У Градского свело челюсти. Глянул так, что у Ники дыхание оборвалось.
— Молчи, я прошу тебя.
Притиснул ее к своей груди так крепко, насколько позволяла центральная консоль. Покрыл поцелуями глаза и нос, скулы и щеки, нежный шелк волос. Тронул руками плечи и запястья. С чувством невыразимой потребности сжал ее дрожащую ладонь.
— В котором часу ты заканчиваешь? — спросил, прочищая забитое эмоциями горло.
— В три ноль пять, — прошептала ему в шею. — Но, ты же позже, да?
— Да. Позже.
— Я поеду домой. И буду ждать тебя, — выдохнула так счастливо, будто одна эта возможность ее саму крайне обрадовала.
— Правда? Будешь ждать? — не привык еще к такому, не верилось.
Внутренности скрутило от мысли, что вечером снова ее увидит и обнимет. И завтра, и послезавтра… Каждый день теперь.
— Буду, — безостановочно ласкалась о его шею лицом. Сама уже пропахла его запахом, а все мало было. — Весь день буду тебя ждать, Серёженька. Мыслями о тебе буду жить.
Обведя ладонями лицо Доминики, приподнял к себе, чтобы коснуться лбом переносицы.
— А я — о тебе.
— Ну, все… Я должна бежать… — зажимая пальцами полы его пиджака, притиснулась еще крепче.
— Беги.
— Бегу.
— Иди сейчас. Ато увезу тебя обратно. И пошло все на…
— Нет. Нельзя.
А сама смотрела и ждала, испытывая его расшатанную выдержку на мнимую крепость.

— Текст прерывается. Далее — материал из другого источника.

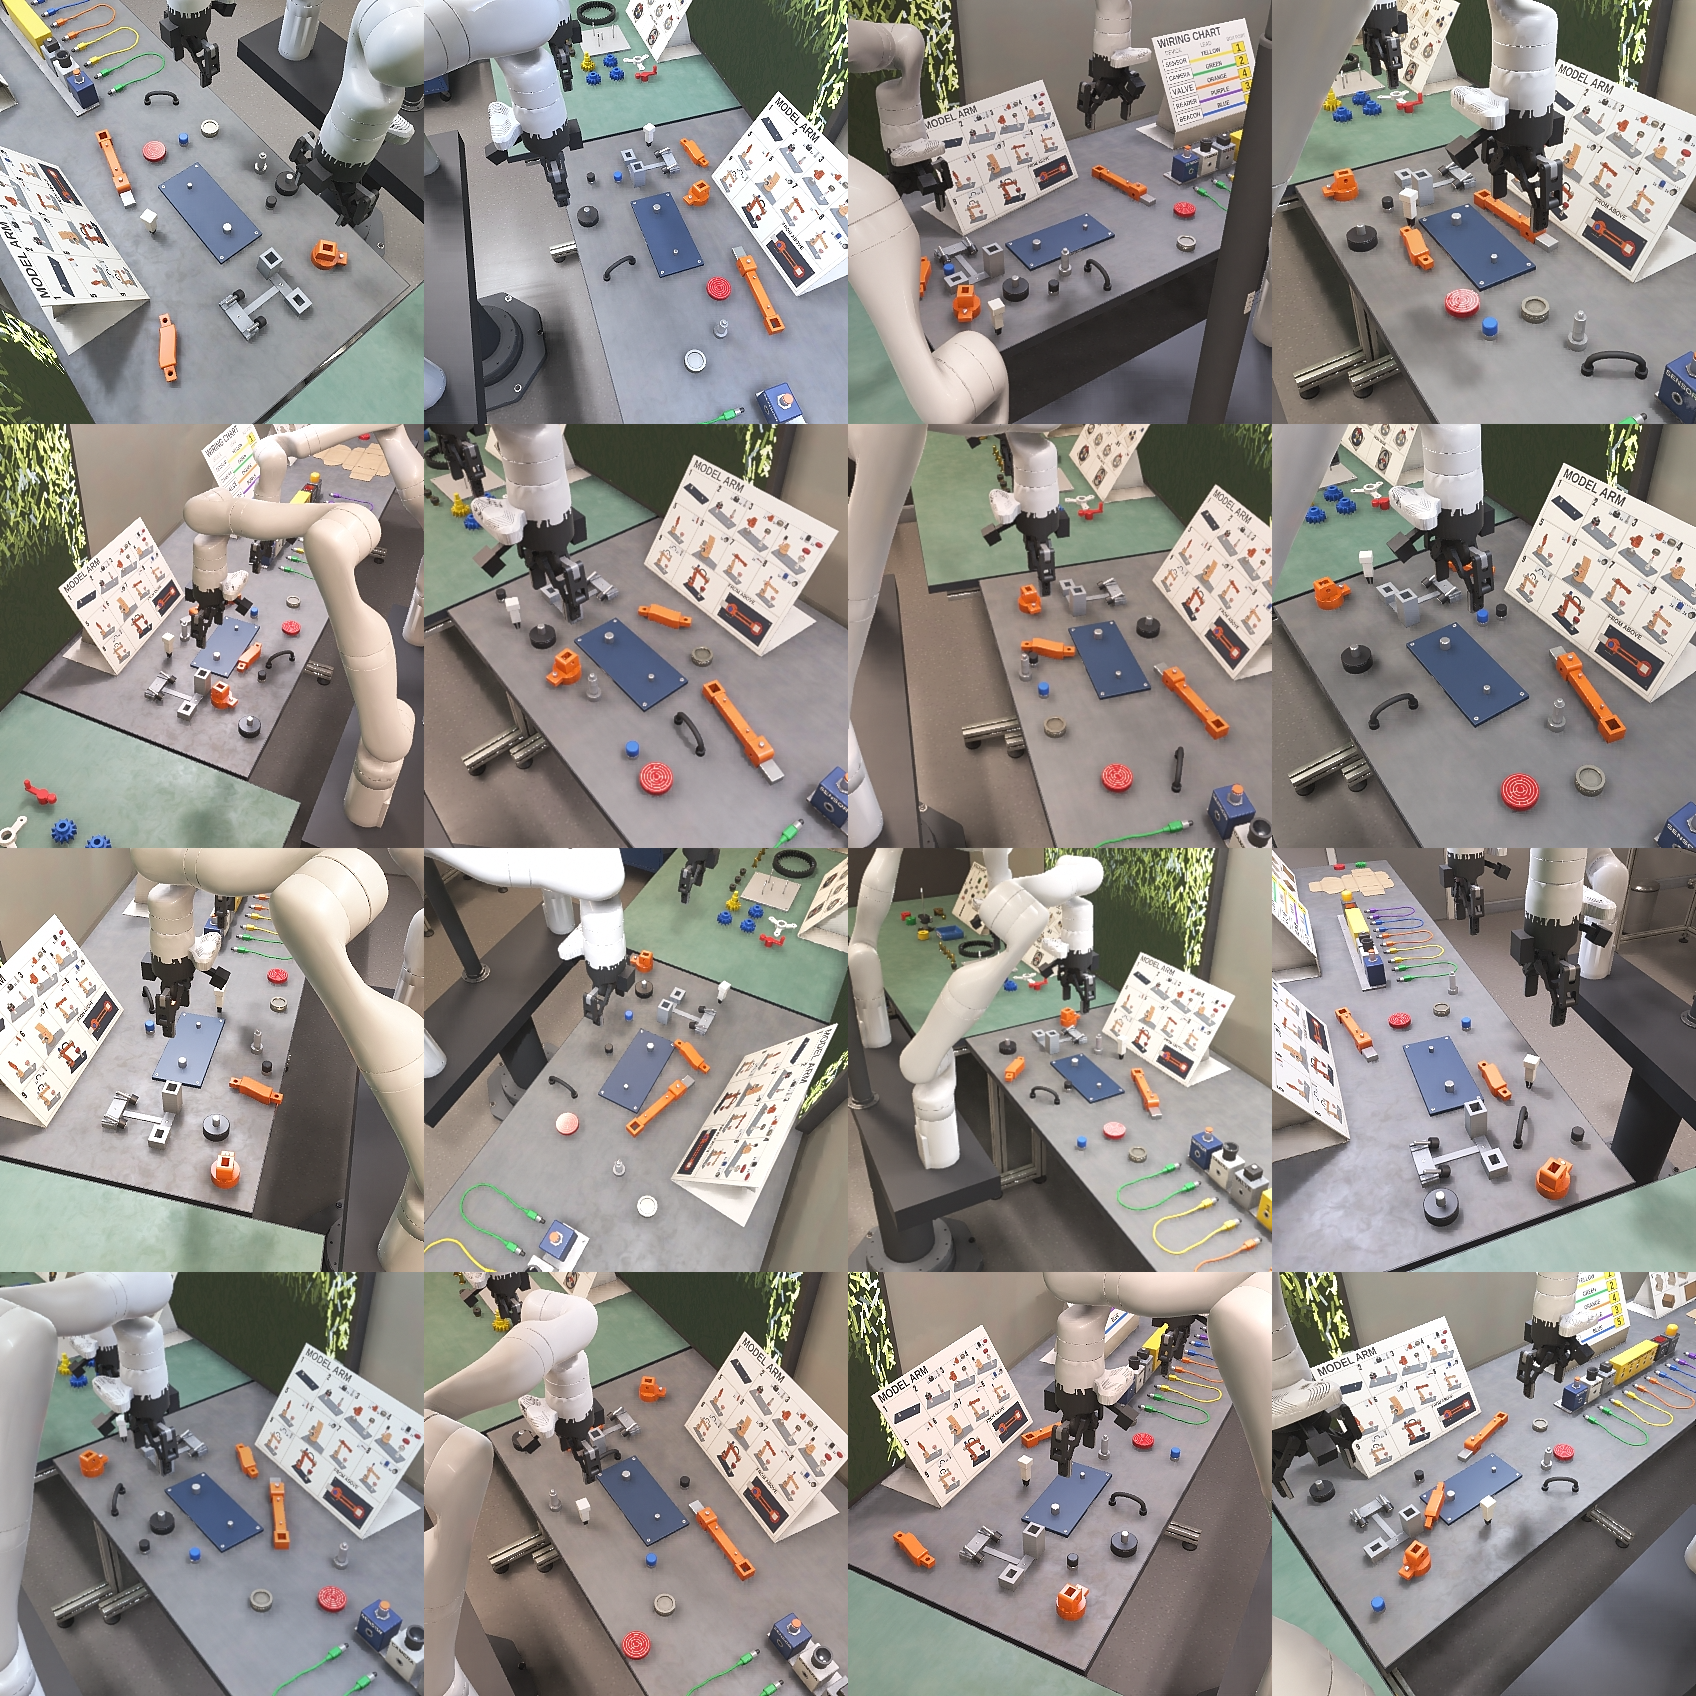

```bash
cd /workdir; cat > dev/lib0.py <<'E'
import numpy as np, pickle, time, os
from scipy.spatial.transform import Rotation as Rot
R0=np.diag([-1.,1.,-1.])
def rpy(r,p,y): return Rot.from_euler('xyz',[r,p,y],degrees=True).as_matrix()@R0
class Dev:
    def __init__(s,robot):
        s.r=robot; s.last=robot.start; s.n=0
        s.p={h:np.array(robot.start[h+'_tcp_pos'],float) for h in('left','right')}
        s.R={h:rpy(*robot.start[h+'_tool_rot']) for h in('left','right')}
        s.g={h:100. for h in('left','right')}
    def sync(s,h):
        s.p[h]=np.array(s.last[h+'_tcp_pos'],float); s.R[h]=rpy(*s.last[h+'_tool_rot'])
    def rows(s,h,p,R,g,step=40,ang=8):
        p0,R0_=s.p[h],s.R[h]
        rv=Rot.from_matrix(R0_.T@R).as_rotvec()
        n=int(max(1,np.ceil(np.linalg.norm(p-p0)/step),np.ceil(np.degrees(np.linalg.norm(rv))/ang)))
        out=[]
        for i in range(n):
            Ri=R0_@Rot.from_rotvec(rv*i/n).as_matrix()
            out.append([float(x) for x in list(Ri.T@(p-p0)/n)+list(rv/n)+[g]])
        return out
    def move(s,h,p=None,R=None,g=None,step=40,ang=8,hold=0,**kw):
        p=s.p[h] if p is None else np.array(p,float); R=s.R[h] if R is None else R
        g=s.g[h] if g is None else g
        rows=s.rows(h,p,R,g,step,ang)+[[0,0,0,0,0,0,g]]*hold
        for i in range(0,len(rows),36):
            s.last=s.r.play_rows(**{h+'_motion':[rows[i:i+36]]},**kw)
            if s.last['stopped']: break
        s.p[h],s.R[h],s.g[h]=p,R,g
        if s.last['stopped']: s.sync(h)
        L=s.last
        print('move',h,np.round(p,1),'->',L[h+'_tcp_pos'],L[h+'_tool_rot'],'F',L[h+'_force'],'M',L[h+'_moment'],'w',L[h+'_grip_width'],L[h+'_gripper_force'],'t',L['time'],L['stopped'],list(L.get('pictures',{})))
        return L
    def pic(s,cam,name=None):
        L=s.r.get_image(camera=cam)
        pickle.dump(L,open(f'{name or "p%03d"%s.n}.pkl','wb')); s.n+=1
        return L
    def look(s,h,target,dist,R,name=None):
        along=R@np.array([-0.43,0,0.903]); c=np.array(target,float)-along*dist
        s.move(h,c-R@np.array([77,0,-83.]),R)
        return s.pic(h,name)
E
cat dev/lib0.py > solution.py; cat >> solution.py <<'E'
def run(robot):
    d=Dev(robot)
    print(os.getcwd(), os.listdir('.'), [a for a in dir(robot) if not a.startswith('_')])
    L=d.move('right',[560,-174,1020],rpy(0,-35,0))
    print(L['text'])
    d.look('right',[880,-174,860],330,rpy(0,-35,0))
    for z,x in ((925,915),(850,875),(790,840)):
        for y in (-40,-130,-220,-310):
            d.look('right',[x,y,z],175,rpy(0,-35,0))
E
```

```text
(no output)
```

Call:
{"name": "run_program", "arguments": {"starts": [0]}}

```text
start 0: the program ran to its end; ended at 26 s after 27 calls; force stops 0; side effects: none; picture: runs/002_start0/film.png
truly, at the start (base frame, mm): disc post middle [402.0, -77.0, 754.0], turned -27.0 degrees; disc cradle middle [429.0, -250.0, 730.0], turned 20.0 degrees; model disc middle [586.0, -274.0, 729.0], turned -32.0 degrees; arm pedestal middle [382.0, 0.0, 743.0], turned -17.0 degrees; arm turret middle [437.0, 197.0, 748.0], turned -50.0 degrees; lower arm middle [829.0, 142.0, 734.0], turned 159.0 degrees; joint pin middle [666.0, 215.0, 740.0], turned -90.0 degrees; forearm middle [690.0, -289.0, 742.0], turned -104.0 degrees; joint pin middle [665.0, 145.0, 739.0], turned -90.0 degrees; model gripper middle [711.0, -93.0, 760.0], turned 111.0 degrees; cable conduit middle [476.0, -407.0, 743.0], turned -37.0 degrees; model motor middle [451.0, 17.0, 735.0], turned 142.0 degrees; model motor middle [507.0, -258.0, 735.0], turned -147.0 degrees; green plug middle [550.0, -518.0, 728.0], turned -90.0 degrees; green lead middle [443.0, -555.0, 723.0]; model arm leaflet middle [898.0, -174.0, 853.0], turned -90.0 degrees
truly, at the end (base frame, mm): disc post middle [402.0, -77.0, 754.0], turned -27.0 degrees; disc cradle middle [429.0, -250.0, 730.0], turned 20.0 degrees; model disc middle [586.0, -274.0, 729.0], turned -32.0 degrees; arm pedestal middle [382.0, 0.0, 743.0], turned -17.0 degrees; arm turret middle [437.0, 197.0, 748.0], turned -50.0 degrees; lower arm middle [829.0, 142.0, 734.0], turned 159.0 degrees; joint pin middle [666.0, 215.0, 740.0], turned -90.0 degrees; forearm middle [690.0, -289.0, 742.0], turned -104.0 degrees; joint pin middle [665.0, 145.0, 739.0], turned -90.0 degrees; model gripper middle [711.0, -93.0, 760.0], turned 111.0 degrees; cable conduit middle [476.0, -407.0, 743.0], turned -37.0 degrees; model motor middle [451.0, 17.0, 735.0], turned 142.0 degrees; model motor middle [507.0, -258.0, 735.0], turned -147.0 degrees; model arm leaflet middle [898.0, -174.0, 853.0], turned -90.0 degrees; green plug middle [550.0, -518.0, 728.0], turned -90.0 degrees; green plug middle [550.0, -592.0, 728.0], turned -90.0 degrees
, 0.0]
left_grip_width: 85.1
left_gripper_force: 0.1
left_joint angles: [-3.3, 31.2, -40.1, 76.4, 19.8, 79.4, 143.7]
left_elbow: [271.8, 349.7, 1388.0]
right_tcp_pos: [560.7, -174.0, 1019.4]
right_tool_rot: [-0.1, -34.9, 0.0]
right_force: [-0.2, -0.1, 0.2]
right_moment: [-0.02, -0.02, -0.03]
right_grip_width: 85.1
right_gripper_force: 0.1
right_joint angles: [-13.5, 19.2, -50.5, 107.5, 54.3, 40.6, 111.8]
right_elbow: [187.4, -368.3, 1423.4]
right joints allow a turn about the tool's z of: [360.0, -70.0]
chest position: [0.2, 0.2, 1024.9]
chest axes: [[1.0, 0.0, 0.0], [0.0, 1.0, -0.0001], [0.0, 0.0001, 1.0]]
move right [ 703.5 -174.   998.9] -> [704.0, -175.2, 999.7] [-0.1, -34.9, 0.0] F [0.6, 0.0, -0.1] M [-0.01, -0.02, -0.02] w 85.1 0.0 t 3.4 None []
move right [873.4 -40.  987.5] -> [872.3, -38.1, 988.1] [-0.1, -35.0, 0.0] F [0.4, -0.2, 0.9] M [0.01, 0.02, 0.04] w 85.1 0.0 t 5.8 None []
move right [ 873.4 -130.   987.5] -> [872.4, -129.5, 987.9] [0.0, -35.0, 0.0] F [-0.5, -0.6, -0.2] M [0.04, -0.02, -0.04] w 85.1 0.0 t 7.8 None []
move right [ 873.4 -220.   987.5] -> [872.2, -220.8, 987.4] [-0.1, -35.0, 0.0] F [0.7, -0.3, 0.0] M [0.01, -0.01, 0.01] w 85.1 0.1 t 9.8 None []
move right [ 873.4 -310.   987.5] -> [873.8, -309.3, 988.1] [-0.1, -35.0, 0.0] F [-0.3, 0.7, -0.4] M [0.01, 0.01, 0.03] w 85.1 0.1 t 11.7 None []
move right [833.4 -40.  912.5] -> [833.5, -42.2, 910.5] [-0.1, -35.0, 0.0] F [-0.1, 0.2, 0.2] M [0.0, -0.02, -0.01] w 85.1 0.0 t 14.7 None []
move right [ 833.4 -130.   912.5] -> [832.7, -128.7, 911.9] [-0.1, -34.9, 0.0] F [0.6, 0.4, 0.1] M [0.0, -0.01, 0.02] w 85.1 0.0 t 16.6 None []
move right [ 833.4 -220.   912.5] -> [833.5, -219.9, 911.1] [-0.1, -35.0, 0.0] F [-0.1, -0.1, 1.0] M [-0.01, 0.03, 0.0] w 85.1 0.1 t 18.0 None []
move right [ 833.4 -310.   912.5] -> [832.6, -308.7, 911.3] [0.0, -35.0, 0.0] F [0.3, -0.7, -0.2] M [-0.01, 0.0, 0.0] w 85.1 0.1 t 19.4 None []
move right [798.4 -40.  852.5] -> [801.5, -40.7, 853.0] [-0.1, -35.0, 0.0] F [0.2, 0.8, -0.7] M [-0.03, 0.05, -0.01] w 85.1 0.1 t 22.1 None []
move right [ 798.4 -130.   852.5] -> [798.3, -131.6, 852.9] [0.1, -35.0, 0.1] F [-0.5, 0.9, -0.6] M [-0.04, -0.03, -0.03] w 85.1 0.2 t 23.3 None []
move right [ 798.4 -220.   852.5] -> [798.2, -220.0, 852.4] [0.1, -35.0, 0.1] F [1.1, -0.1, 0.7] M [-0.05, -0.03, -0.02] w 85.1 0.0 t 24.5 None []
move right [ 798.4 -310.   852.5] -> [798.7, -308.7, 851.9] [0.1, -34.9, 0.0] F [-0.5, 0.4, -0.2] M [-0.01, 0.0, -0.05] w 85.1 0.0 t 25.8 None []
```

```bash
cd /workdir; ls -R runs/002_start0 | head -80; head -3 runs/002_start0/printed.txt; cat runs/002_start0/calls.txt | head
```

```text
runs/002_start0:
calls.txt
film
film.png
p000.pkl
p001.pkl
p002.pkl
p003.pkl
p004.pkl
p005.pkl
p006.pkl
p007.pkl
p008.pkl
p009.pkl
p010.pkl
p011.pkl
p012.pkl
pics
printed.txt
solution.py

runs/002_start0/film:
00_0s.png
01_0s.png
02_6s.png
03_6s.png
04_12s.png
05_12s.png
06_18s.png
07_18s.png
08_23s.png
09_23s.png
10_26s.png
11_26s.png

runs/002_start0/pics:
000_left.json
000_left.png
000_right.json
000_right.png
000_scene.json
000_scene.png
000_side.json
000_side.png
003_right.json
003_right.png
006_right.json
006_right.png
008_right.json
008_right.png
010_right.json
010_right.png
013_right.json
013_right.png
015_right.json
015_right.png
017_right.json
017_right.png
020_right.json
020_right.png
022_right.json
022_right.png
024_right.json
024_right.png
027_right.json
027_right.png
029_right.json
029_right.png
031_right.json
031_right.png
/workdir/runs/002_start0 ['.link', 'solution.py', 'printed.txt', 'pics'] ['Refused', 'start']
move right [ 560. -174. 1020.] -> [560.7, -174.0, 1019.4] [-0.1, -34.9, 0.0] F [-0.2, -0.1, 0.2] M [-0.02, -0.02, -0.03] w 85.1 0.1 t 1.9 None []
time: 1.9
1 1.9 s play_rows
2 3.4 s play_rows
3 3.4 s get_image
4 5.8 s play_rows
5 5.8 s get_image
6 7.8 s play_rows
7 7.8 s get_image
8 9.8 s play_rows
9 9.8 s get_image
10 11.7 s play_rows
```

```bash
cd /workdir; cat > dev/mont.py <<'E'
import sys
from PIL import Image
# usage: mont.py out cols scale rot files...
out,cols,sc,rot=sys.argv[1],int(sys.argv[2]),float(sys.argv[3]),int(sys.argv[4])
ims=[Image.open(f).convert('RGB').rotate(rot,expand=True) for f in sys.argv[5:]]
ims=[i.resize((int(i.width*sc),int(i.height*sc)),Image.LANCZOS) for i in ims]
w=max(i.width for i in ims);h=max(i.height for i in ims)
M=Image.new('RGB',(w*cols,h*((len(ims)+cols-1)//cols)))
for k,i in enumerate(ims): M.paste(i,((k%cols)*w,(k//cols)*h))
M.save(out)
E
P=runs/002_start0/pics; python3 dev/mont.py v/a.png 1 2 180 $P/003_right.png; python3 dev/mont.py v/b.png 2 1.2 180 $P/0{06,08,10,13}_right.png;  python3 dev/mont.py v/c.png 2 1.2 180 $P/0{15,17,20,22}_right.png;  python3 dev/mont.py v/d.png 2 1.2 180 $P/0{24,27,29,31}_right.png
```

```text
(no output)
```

— Республика. Три секунды тебе даю. Не выходишь, завожу мотор.
Рассмеялась звонко. И, чмокнув его в сжатые от напряжения губы, подхватывая сумку, все-таки выскочила из автомобиля.
Отбежала на несколько метров, а услышав, как заурчал двигатель BMW, обернулась и помахала на прощание рукой.
34.3
— В рощу его вывезем. П*зды дадим, забудет, как пустые понты колотить, — сухо рассуждал Градский, удерживая одной рукой телефон у уха, второй — прокручивая рулевое колесо.
Завернув на парковку перед домом Кузнецовой, медленно покатил автомобиль, выискивая глазами свободное место.
— Заманчиво, — протянул Титов на том конце провода.
— Наглые убогие люди расстраивают.
Адам выразительно хмыкнул.
— Согласен.
— Все, давай, — отыскав пустое парковочное место, потерял интерес к делам и работе. — Меня Ника ждет.
Сказал, и в груди враз горячо стало.
— Привет передавай.
— Передам. На связи.
— На связи.
Доминика встретила его значительно тише и скромнее, чем утром провожала. Вернулась некая неловкость. Моментами она смотрела на Градского и тут же, краснея, отводила взгляд. Хотя болтала, как всегда, вполне непринужденно. Делилась, как день прошел, какие предметы и группы ей самой больше нравятся. Упомянула, что после работы они с Уваровой по магазинам пробежалась.